On Wednesday, May 17, President Gustavo Petro said that they had been found. He ended up deleting the tweet and attributed the error to bad internal information. Since then, different sources have confirmed to France 24 that the Presidency has asked that the spokesperson only be carried by Civil Aeronautics.
Prayers, a phone that won’t stop ringing and an apple soda. María Fátima Valencia spends hours on the sofa in a hotel in Villavicencio, relatively close to where the remains of the accident were found. Journalists, family welfare officials and Fredy Ladino, owner of Avianline Charter, the company of the crashed plane, circulated.
“I am from deep inside the jungle, who would have thought that there would be so many foreign people here,” says the children’s grandmother. For 20 days, the Valencia family has been waiting for news in a hotel in the central city. The remains of his daughter Magdalena, mother of the children, are also awaiting delivery. “She will rest. I won’t do it until they show up,” says the grandmother, who laments the little financial help from the State.
More than 100 uniformed officers, special police groups, dogs and various indigenous organizations are searching for the children. They are Lesly Mucutuy, 13 years old; Soleiny Mucutuy, 9; Tien Noriel Ronoque Mucutuy, 4, and Cristin Neriman Ranoque Mucutuy, 11 months.
“Our countrymen found the plane and they will find the children, but they need rest and relief,” says María Fátima, a member of the Huitoto indigenous ethnic group. The operation is articulated and takes into account indigenous sensibilities. The main one: “ask the jungle for permission” before entering.

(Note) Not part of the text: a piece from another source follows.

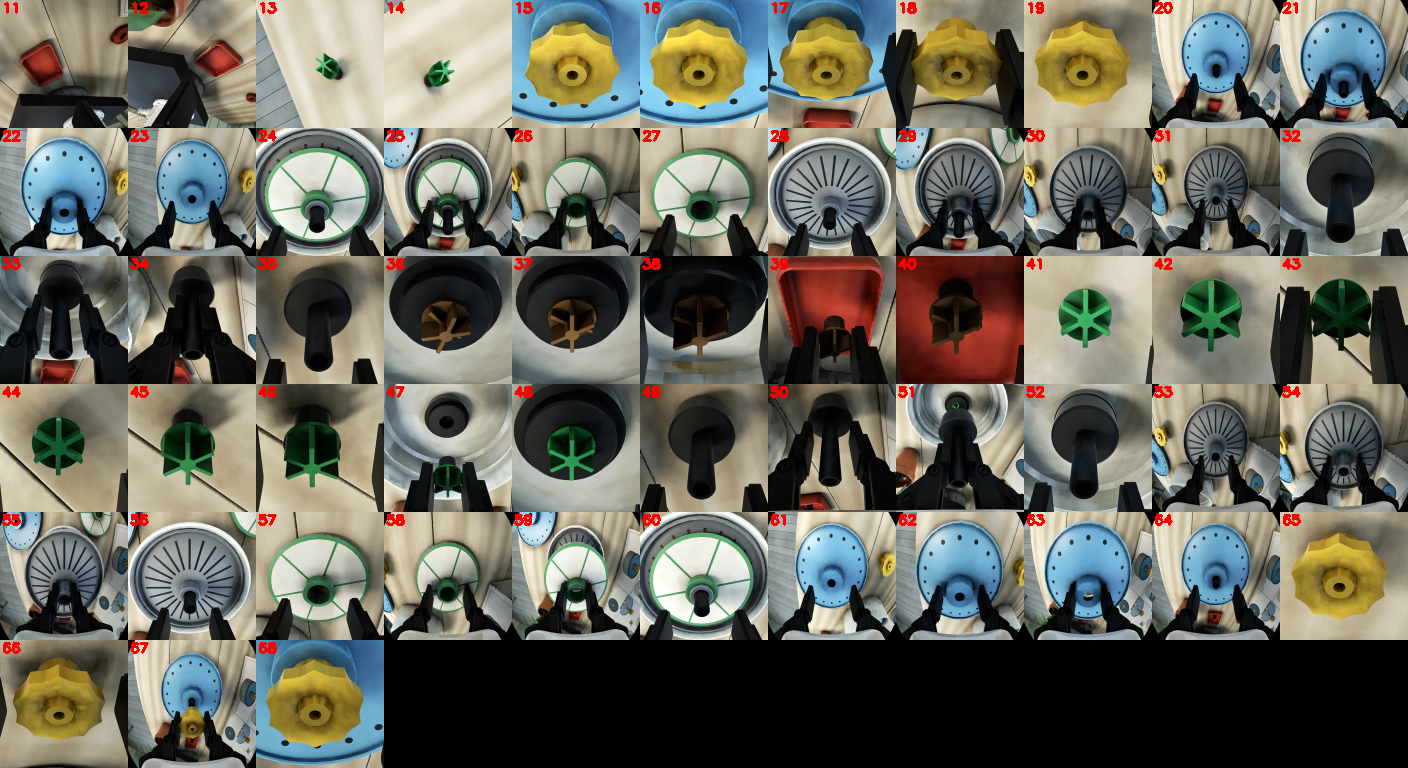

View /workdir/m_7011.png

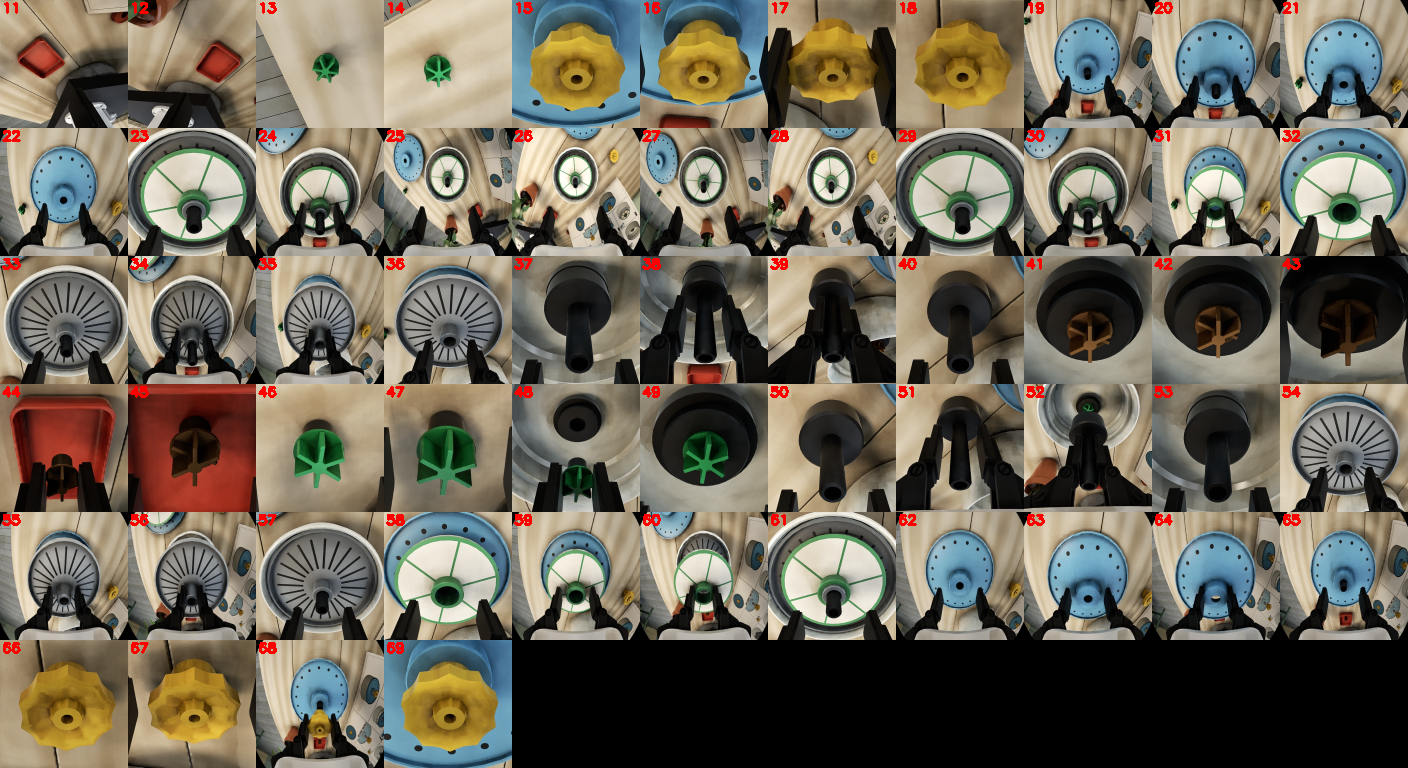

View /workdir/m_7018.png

They fell into difficult territory, with heavy rains and dense jungle. It is an area with the presence of dissidents from the extinct FARC. However, the authorities have ruled out that this armed group could have the missing minors in their possession.
The indigenous communities of the area are directly involved in the search for the children, as is the stepfather of the two eldest disappeared and the father of the two minors. Knowing the terrain well, they help Army troops in their search tasks.
In addition, the teams try to find ways to tell them to stop moving, to seek shelter near the water and wait there to be rescued. For example, they dispersed flyers in the search area with that message written in Spanish and in Huitoto, their mother tongue. They also played the voice of María Fátima with loudspeakers.
The children came from Puerto Sábalo, near Araracuara, from where the plane left for San José del Guaviare where they were to meet their father. That area is also in a dense jungle, so they know the terrain conditions well. There lies the hope of his grandmother and of an entire country. Either because of the goblins or because of his survival instinct.